While the proposal seeks to tax wealth tied up in tax-free assets such as stock options, family trusts and luxury items, it has drawn sharp criticism from entrepreneurs and venture capitalists in Silicon Valley. Critics warned that the move could further accelerate the shift of high-profile tech executives and investors to lower-tax states like Texas and Florida.

Among those who have already fled the country are, among others, the head of Facebook Mark Zuckerberg, the founder of Oracle Larry Ellison, Larry Page from Google or the head of PayPal Peter Thiel. The latest household name is legendary “ET” director Steven Spielberg, who has moved to Manhattan, the New York Post reported.

Many others are reportedly planning to leave California and move their businesses to lower-tax states as voters pursue a controversial wealth tax. At the same time, some chose to stay, saying that Silicon Valley remains the world’s largest center for technology, investors and skilled workers.

What is the “billionaire tax”? About all that

Under a tax proposal that could go before voters this November, every Californian with a net worth of more than $1 billion would have to pay a one-time, 5 percent tax on their wealth, with the proceeds going to the state’s education, food assistance and health care programs.

The “billionaire tax” is actively promoted by the Service Employees International Union-United Healthcare Workers West. If approved, the tax would apply retroactively to residents from January 1, giving billionaires five years to pay the amount, the Guardian reported.

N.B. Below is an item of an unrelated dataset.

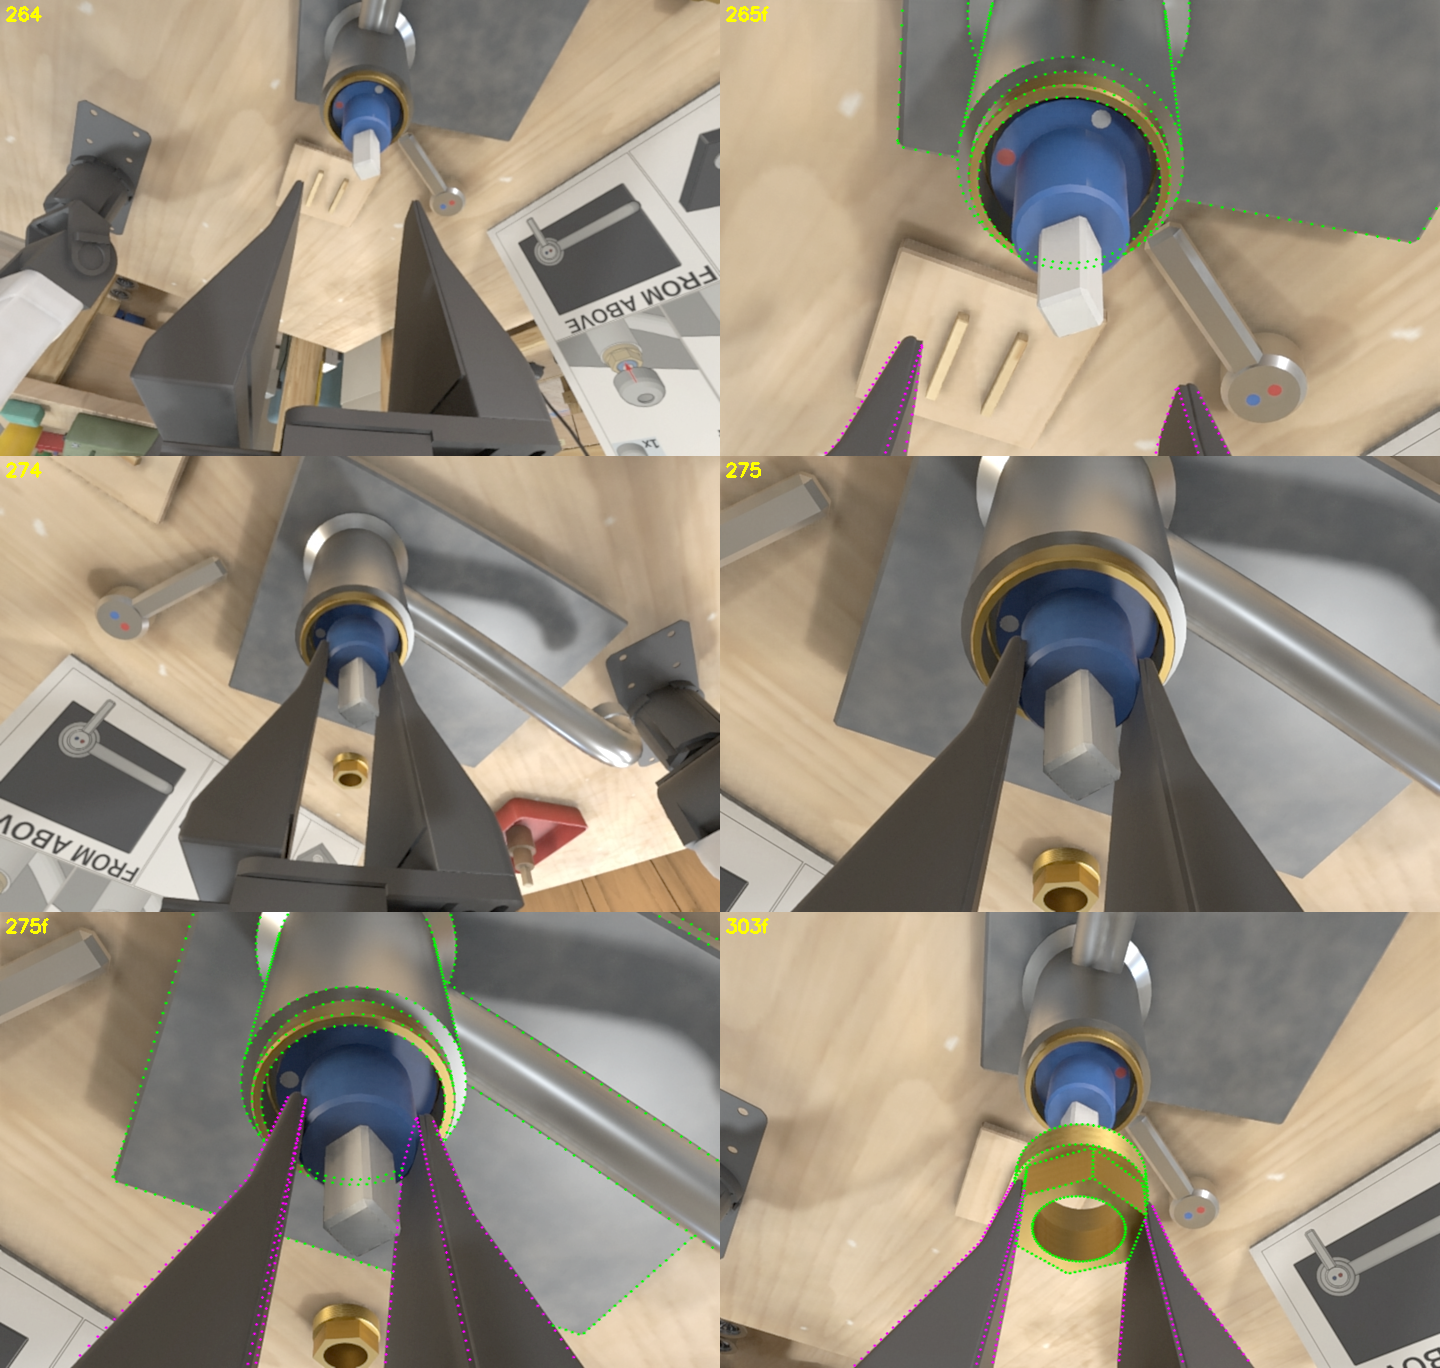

Proponents argue it will raise tens of billions of dollars to cover state health care deficits, noting that it targets wealth that often goes untaxed.

“Ultra-wealthy people often avoid income taxes by minimizing taxable income and instead rely on assets such as yachts and rare coin collections. There is an ongoing debate about how best to ensure fair taxation among the wealthiest individuals,” Binance said in a blog post.

California has long relied on its billionaire population, one of the largest in the country, to help fund the state budget. Critics of the tax proposal, including venture capitalist Chamath Palihapitiya, warn that the move could actually worsen rather than solve the state’s budget deficit.